If farming is so important to the county and its leaders, why aren’t they doing more to assist the family farmer? Have they given any property tax breaks to family farms? Have they enacted any “right to farm” ordinances? Have they challenged the Department of Ecology when new regulations are enacted that affect family farms? If the methane that is produced in the council chambers while debating this issue could be turned into electricity, we could light the county for years.
When we moved to the area more than 30 years ago, I could stand in by back yard and count at least 10 dairy farms, and several farms that were growing seed crops, sweet corn and peas. Each summer fleets of pea viners would slowly travel the farm roads, moving from field to field, working 24/7 harvesting peas.

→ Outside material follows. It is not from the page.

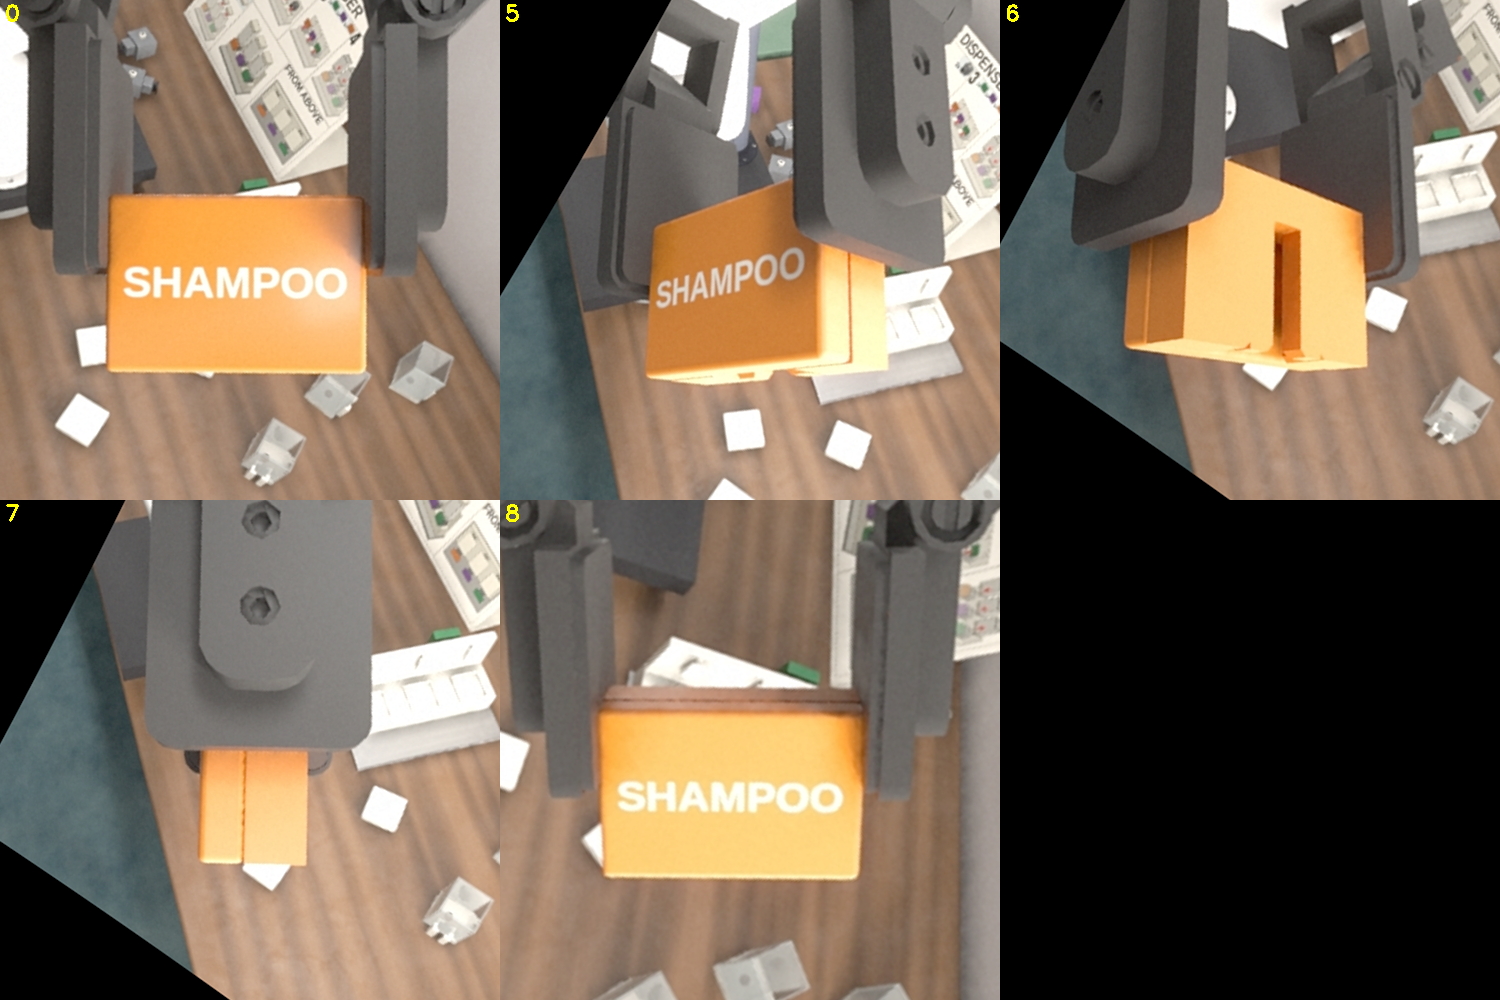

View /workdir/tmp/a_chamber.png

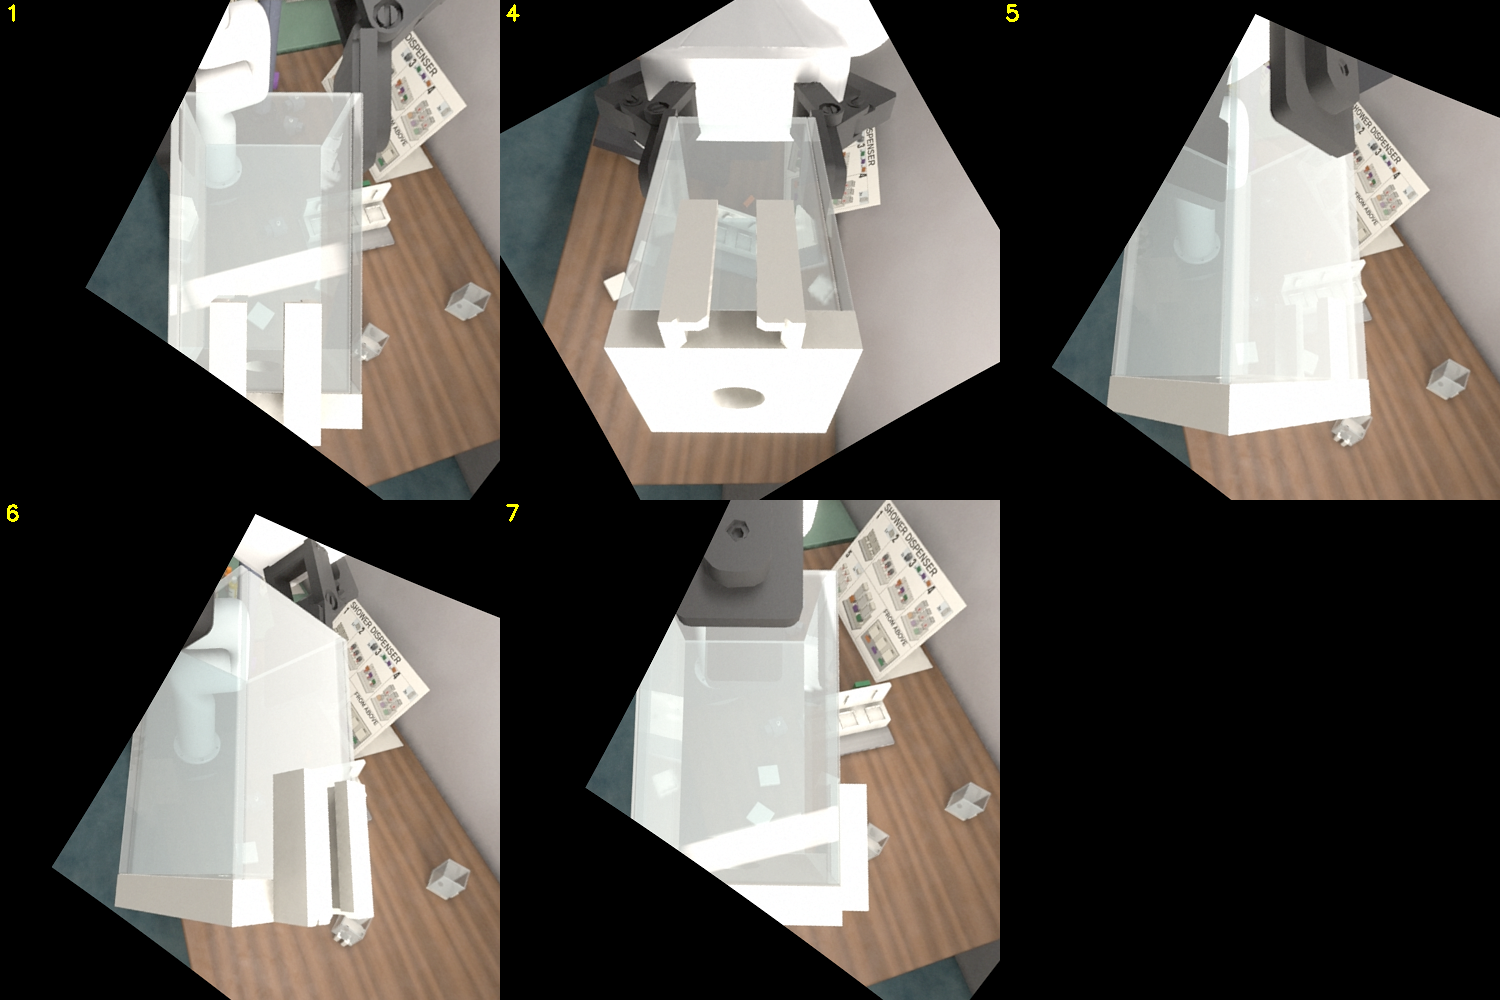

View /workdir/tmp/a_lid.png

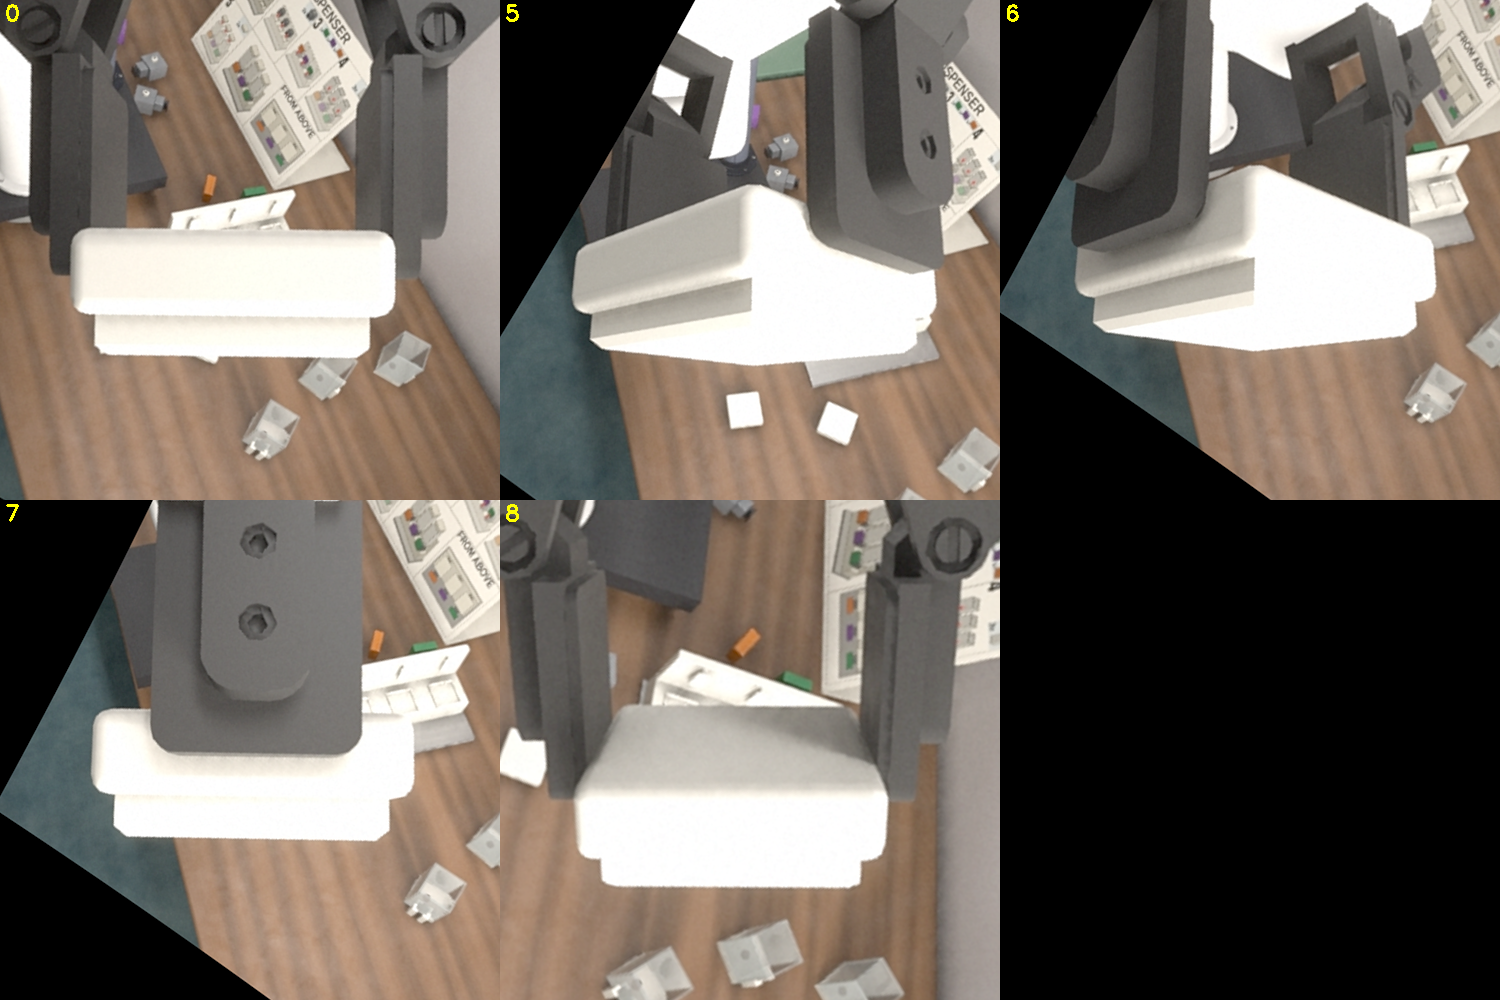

Not so today, we have people hopefully making a living off the land by growing nursery stock (in pots for the most part) or growing vegetables for sale at roadside stands. The folks who are doing this must find ways to add to their bottom line, and they do it by offering more than just the produce they grow on their farm. Awhile back I read a quote by one farmer who added a corn maze to his operation; he said he made more from the corn maze than from the corn.
The economic reality of farming is that it is easier to make a living off of farming in Eastern Washington. There the land is affordable, taxes are lower and local leaders really understand the value of the family farm and enact laws that help, not hinder, the farmer.
There are still farmers who make a living by growing seed crops or produce in the local area and some dairy farmers are still in operation, but it is becoming more difficult to make a profit. How much good will saving farmland do when the family farmers cannot make a profit and stay in the farming business?
The focus of those who oppose the conversion of farmland to other uses should be to find way to make the land profitable. If the land can make a profit by growing crops or cattle then there would be no incentive to sell to developers.
I am reminded of an old Byzantine proverb: “Man has many problems, but a man with no bread only has one problem.” Without the farmer, we only have one problem.
R.M. (Bob) Reis lives in Arlington.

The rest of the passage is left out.